The Rainbow Spreadsheet: A Collaborative Lean UX Research Tool
Liverpool FC fans sing “You’ll Never Walk Alone” to their players during matches. UX research is best done when a team is involved. When you run UX research on your own without active observers, you are missing its point. This article describes and gives you a tool I created called the Rainbow Spreadsheet.
With it, you will be able to collaboratively observe UX research sessions with team members (or clients). You will be able to conduct research that involves the entire product team, with results that are turned around quickly and that team members will be committed to acting on. And all of this without writing a formal exhaustive research report that no one wants to read.
What Is The Rainbow Spreadsheet?
The Rainbow Spreadsheet, which takes its name from the different colors used in it to represent the study’s participants, is a spreadsheet with which all of the data collected during a UX study is centrally and simultaneously documented by a team of people; for example, through a Google Doc. It serves as the centerpiece for lessons learned from a study, and later turns into the final report.
Before The Study
As you prepare to run the study, your goal is to have a spreadsheet ready to be used, with all of the known information about participants and tasks entered. You also want your team to be well informed on how to use it and how to document its observations.
- Finalize your study’s protocol or discussion guide.
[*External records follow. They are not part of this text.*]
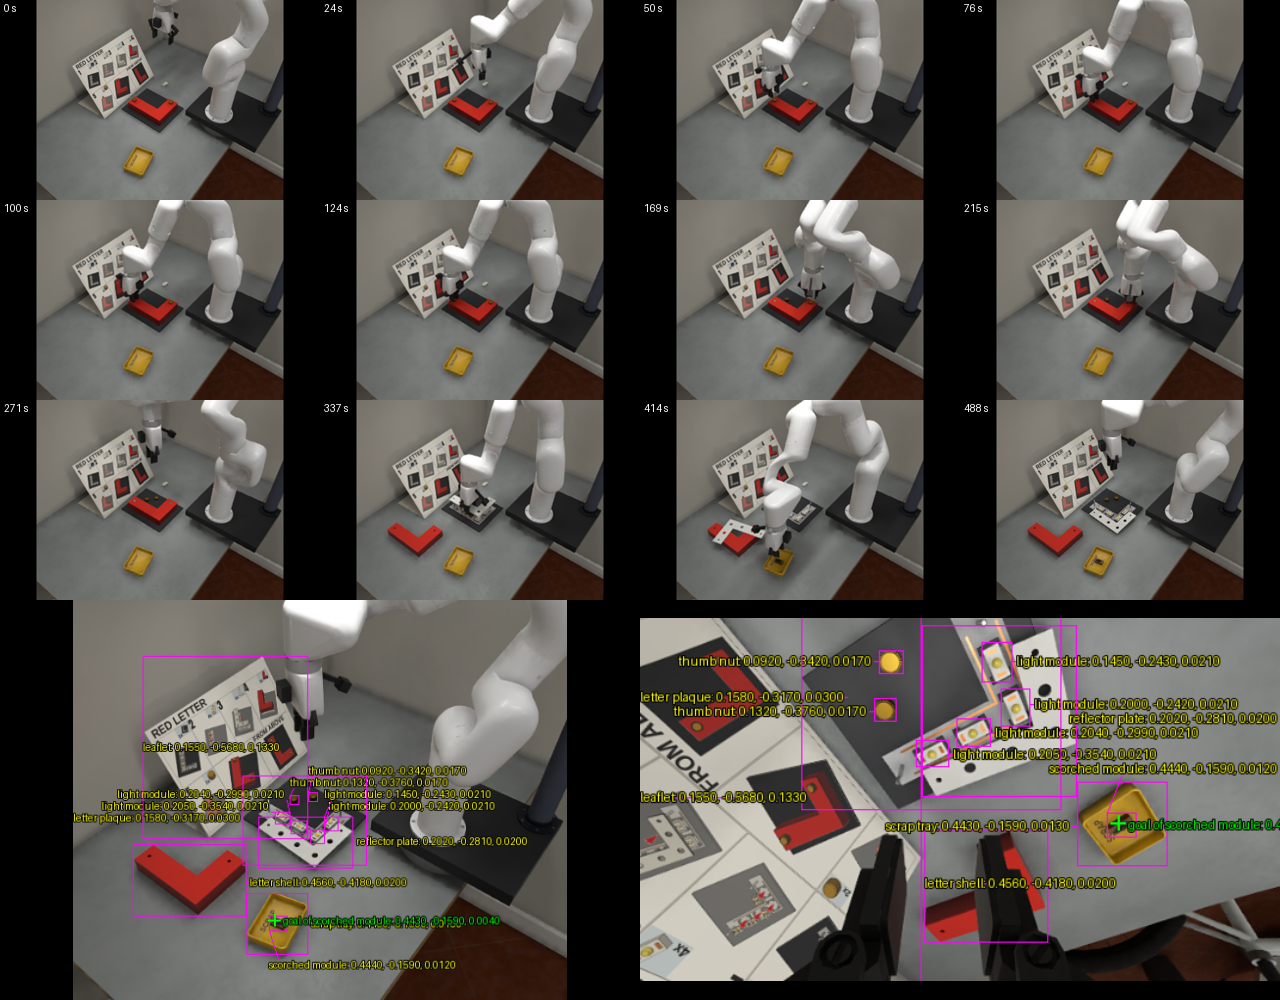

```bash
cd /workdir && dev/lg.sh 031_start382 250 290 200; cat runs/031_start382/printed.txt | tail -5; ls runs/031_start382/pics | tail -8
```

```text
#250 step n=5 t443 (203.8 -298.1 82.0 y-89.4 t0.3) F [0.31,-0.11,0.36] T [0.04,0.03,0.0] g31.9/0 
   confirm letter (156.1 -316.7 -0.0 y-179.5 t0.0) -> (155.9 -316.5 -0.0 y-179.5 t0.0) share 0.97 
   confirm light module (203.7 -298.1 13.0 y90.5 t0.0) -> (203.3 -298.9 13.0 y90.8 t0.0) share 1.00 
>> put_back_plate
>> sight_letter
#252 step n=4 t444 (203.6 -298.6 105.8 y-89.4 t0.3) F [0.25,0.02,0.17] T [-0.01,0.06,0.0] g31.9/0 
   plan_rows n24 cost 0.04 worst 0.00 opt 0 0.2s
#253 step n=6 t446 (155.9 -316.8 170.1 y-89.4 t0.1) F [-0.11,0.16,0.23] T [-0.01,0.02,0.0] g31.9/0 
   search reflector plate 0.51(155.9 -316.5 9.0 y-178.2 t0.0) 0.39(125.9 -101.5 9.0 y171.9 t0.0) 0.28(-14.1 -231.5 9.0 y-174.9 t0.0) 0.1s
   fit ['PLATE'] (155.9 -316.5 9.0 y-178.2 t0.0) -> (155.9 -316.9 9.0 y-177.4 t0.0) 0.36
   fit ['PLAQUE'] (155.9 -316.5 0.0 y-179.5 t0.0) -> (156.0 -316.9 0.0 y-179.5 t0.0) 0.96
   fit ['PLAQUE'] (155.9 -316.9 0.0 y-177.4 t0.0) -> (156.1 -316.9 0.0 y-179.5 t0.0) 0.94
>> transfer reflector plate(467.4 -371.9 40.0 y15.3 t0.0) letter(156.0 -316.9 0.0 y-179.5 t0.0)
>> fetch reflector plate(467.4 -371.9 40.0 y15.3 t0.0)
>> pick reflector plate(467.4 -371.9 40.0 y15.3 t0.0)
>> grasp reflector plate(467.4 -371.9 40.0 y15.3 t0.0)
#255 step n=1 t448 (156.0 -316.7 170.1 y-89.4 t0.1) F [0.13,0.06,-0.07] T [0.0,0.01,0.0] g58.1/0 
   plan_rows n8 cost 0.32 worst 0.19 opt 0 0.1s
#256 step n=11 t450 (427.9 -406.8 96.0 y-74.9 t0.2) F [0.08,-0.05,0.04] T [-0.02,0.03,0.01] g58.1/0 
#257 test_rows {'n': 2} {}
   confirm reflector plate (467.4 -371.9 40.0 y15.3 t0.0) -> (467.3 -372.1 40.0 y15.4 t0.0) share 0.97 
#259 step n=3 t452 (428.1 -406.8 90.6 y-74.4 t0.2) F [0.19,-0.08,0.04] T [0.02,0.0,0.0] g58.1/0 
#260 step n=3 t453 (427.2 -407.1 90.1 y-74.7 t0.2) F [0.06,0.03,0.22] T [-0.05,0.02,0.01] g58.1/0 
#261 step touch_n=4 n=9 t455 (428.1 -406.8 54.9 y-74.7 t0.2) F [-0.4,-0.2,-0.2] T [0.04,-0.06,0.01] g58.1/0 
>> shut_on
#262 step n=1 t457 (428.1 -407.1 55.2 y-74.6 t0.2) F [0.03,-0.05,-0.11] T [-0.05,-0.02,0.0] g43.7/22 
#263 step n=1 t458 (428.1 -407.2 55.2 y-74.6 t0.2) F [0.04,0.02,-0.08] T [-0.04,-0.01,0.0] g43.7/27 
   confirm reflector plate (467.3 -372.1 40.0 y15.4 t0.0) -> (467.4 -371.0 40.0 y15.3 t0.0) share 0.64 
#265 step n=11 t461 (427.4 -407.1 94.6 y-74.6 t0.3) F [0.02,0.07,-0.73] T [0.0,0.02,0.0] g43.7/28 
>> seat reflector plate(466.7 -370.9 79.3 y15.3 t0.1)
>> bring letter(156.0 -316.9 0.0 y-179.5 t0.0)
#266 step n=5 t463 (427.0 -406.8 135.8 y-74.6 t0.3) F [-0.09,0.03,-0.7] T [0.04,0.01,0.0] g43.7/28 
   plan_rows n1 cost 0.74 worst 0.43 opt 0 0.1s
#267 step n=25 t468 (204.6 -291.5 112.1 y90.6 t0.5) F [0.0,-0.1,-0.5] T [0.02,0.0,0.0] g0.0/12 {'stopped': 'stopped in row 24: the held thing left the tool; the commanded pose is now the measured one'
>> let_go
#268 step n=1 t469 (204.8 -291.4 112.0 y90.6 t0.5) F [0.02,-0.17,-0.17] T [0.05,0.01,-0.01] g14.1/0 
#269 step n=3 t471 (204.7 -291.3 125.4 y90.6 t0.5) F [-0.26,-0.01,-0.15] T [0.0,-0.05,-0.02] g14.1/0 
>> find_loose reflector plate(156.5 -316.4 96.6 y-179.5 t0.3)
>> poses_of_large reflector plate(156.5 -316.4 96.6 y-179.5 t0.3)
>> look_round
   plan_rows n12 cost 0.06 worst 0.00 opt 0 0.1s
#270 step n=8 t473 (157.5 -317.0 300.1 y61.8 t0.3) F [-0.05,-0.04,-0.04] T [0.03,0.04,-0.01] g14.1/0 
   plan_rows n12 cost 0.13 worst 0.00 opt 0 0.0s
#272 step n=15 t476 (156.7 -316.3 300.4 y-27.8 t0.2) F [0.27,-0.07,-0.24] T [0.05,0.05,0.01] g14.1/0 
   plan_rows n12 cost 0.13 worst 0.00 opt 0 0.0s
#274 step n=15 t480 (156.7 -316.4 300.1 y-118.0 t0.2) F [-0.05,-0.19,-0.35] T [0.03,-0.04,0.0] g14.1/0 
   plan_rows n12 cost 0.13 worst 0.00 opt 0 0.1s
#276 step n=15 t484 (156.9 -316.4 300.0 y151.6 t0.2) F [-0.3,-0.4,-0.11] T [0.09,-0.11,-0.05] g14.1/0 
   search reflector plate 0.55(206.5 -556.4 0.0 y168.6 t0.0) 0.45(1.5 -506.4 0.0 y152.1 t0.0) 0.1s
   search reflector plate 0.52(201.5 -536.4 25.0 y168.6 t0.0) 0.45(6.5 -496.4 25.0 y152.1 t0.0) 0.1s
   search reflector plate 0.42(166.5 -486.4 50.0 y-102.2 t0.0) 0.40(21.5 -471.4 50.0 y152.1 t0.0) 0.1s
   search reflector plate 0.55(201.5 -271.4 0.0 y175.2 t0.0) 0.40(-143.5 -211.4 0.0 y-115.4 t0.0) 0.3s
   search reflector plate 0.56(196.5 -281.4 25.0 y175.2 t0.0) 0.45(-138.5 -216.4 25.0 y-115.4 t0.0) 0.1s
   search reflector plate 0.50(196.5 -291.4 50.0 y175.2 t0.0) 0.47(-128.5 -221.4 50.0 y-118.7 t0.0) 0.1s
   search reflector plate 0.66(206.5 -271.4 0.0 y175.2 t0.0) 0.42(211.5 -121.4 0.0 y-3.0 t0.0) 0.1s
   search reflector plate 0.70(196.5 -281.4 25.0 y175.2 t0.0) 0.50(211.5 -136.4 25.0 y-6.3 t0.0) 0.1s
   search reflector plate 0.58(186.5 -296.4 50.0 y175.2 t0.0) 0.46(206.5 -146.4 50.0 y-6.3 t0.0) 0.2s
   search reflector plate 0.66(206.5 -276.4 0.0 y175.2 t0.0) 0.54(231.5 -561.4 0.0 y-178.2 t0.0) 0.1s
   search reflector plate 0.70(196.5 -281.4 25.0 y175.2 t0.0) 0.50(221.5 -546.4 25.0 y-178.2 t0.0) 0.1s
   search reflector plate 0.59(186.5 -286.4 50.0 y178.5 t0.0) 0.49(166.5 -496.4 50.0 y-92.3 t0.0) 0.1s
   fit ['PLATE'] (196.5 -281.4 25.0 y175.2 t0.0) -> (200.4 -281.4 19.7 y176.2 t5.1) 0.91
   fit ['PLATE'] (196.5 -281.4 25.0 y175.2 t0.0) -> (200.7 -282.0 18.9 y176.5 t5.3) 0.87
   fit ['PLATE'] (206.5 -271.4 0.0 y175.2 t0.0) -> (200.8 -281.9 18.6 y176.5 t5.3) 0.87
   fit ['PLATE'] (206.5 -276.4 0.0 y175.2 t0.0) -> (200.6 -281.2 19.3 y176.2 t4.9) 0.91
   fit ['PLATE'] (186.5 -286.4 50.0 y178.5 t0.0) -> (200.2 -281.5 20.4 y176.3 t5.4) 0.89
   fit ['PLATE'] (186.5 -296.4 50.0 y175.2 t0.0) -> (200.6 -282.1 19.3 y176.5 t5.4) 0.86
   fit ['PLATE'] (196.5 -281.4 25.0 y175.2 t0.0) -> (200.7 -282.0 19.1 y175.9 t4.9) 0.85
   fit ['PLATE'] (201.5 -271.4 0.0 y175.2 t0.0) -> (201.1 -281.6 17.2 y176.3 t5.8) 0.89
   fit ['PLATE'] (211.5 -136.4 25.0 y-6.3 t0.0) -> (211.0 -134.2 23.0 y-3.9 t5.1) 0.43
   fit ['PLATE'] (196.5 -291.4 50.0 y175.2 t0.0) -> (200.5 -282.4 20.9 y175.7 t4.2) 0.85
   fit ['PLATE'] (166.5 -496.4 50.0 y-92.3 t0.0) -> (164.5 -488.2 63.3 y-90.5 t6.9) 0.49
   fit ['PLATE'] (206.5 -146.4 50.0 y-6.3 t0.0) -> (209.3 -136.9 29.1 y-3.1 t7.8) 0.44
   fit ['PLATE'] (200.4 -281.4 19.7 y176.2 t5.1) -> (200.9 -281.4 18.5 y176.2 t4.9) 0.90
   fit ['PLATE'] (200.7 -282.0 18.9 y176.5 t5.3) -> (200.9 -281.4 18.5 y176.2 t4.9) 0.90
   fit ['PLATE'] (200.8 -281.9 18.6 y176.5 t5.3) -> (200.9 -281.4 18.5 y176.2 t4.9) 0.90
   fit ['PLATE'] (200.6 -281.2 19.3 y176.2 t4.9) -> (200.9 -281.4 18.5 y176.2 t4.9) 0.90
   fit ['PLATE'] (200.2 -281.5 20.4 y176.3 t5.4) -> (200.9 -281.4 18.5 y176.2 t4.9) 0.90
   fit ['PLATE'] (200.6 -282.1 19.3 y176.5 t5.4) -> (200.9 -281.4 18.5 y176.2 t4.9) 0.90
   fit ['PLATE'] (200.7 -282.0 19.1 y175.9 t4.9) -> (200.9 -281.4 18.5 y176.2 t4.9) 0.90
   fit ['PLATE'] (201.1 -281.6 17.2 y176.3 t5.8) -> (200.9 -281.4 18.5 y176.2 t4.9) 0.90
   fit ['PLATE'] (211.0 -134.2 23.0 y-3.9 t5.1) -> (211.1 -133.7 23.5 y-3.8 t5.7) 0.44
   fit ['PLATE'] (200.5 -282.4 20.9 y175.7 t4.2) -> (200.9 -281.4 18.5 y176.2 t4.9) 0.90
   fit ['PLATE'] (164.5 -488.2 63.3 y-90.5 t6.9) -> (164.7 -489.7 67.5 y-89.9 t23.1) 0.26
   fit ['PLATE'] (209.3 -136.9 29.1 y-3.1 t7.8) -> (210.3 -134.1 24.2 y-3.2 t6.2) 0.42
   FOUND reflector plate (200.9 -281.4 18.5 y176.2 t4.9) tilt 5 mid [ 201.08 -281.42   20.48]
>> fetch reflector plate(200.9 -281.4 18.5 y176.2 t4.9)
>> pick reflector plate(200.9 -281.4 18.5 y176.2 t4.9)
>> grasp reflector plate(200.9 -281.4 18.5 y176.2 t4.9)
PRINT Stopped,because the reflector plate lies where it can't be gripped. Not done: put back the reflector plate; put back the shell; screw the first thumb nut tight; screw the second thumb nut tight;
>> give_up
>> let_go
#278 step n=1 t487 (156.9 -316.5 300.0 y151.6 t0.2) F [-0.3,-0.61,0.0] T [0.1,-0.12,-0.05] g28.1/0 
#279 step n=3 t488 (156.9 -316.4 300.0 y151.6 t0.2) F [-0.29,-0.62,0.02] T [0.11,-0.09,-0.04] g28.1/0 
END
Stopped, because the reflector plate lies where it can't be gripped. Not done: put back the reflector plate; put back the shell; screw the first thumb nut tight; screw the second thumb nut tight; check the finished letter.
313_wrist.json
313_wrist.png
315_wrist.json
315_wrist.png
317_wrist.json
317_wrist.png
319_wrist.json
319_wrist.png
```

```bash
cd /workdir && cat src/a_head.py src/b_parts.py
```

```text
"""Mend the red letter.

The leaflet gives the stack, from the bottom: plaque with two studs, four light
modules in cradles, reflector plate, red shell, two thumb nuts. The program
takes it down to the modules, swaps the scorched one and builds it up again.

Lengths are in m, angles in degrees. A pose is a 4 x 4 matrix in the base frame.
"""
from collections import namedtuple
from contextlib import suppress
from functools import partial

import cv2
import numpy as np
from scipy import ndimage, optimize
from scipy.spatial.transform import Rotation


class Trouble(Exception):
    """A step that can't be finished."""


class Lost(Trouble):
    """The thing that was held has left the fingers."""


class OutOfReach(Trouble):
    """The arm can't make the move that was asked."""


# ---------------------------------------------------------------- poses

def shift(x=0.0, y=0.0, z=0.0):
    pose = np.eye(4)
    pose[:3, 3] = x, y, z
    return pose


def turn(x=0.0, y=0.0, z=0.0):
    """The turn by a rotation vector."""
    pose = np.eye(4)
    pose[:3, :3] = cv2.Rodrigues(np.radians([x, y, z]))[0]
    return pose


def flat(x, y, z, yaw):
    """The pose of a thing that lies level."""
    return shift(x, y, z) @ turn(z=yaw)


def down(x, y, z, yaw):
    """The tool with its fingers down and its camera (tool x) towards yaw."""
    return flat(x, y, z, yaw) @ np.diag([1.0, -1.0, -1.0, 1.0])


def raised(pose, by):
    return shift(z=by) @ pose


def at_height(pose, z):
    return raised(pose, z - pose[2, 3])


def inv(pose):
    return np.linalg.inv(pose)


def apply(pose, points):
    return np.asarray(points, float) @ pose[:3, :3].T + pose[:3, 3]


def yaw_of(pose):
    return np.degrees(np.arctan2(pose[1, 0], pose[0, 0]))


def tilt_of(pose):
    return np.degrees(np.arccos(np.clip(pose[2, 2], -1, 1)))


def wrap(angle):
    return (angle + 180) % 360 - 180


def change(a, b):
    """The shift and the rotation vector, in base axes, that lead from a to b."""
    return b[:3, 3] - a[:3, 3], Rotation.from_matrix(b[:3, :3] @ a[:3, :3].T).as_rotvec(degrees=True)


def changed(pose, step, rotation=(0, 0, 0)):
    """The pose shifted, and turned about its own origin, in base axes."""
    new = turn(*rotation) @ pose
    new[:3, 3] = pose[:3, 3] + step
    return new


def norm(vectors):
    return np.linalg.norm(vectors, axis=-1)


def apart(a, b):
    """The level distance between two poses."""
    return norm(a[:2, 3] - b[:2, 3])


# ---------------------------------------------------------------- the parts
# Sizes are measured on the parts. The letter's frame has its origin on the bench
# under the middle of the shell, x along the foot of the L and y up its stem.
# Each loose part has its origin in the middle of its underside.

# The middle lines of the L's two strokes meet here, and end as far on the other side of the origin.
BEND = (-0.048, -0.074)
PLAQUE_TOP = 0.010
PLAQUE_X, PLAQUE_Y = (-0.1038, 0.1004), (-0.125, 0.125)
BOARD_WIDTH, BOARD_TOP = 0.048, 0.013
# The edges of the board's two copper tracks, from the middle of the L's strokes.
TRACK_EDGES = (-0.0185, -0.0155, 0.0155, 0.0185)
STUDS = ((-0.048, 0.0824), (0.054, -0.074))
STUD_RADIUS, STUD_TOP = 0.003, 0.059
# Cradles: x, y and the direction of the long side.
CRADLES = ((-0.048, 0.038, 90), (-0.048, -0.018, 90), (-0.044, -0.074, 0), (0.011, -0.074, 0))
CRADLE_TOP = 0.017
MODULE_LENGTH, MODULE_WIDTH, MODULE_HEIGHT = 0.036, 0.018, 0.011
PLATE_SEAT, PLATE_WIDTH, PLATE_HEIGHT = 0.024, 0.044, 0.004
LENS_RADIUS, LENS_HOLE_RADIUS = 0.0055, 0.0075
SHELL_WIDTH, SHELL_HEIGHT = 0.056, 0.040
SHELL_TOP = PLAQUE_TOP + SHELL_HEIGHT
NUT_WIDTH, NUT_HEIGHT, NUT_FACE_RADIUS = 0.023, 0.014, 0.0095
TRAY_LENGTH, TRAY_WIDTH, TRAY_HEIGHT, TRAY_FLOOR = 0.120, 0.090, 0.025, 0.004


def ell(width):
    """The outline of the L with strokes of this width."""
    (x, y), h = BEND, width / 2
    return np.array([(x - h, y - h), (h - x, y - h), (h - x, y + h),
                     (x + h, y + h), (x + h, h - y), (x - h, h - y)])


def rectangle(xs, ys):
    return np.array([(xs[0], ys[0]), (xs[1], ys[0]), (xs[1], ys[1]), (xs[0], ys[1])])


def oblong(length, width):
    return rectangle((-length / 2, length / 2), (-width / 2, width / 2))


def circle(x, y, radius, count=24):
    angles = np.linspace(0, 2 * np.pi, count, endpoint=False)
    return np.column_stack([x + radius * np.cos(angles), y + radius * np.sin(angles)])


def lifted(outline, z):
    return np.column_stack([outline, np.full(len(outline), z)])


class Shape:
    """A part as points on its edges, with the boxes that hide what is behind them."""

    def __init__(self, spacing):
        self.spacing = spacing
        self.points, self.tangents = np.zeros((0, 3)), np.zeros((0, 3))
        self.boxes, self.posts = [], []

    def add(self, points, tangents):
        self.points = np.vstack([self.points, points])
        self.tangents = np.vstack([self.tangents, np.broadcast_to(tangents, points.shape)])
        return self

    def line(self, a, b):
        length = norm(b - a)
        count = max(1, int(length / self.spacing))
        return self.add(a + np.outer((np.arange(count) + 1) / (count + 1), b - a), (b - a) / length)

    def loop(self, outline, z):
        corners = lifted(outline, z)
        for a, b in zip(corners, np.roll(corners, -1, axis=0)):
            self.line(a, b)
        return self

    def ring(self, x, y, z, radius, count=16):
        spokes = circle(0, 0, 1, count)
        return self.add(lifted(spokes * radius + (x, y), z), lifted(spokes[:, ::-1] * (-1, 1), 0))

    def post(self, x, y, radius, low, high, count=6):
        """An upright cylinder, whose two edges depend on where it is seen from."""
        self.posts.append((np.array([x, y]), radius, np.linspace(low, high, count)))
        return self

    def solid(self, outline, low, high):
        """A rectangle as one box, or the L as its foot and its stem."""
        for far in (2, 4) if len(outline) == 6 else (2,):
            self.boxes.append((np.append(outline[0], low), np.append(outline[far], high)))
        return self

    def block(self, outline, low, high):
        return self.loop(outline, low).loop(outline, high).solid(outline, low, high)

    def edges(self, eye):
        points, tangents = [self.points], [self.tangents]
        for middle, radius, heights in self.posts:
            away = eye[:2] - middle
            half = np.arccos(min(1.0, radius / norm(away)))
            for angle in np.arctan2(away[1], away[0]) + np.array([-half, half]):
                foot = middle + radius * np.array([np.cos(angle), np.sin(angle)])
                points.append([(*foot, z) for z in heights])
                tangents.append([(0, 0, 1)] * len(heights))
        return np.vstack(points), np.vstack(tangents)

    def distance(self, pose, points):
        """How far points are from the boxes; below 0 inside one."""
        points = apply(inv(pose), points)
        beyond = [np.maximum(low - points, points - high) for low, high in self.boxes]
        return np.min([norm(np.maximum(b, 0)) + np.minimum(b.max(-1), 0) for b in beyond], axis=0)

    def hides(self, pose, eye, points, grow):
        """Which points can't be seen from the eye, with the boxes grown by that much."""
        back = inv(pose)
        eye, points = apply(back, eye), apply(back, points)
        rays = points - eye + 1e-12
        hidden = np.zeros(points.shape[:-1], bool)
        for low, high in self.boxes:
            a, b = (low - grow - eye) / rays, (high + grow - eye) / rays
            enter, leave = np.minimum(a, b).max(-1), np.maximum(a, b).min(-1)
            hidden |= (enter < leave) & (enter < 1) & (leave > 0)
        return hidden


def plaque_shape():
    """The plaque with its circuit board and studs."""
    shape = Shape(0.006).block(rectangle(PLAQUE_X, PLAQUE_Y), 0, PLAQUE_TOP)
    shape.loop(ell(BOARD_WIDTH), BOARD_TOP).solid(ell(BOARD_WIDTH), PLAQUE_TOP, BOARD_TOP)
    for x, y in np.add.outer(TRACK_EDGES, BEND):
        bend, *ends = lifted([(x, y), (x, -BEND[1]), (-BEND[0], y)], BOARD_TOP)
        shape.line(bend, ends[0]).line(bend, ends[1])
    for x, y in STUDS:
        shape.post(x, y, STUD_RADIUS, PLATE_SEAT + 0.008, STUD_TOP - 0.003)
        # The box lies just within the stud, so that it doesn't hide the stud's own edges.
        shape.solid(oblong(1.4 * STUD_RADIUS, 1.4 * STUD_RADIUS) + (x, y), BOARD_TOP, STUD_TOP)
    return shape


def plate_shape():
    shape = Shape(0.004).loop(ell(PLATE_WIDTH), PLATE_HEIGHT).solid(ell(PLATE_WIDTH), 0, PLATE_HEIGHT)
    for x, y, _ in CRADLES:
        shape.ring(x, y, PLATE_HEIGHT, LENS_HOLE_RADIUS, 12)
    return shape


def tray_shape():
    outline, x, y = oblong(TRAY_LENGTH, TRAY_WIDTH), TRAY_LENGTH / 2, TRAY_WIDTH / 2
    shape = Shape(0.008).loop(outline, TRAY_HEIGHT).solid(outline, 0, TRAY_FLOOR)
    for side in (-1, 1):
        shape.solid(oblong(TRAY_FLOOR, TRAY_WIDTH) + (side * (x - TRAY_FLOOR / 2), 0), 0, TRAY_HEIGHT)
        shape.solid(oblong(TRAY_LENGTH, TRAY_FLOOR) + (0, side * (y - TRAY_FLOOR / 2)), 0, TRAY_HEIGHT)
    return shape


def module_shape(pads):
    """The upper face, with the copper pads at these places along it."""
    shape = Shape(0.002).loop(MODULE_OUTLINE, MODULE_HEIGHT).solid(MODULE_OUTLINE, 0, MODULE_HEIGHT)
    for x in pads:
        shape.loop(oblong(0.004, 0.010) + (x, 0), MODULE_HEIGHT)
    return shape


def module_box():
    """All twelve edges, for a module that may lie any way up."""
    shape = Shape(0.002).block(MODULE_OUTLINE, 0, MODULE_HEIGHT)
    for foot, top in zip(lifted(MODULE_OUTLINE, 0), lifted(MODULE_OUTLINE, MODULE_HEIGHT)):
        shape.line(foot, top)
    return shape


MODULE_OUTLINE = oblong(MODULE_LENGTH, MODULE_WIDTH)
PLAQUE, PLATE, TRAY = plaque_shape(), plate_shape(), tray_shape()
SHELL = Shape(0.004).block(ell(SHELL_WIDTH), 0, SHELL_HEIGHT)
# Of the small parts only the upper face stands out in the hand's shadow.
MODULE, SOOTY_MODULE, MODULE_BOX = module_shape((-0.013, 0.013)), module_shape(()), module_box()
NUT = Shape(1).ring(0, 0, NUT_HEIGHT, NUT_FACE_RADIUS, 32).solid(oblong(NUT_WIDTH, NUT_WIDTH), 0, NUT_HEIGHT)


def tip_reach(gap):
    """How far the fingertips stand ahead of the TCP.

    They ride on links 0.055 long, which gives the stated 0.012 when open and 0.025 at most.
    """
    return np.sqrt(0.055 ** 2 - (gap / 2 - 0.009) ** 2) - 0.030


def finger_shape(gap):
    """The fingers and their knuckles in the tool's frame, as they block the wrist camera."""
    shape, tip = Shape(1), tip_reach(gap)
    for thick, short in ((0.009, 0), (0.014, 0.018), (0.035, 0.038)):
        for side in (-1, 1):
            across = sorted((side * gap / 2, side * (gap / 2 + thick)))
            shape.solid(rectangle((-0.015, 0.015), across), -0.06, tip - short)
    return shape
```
Have a very good idea of what you will ask participants to do and what questions you will ask them to answer, and in what order.
- Schedule 45-minute breaks between study sessions. You will use those breaks not only to prepare for the next sessions but to discuss observations with your team. Here is how a four-participant, one-day study schedule might look like:
10:00 – 11:00 Participant 1 11:00 – 11:45 Break 1 11:45 – 12:45 Participant 2 12:45 – 1:45 Break 2 (including lunch) 1:45 – 2:45 Participant 3 2:45 – 3:30 Break 3 3:30 – 4:30 Participant 4 4:30 – 5:30 Summary - Make a copy of the master rainbow spreadsheet for your own use.
- Enter the information about participants that you collected during the recruiting stage in the sheet titled “Participants”:
- Enter predetermined observations in the sheet titled “Observations.” These might be behaviors that you and your team (or client) expect participants to demonstrate; for example, “Noticed the green ‘Calculate’ button.” Do not enter double-barreled observations, such as “Noticed and used the green ‘Calculate’ button” because determining what to indicate in case a participant demonstrates only one of the behaviors is sometimes hard (in this case, either noticing or using the button).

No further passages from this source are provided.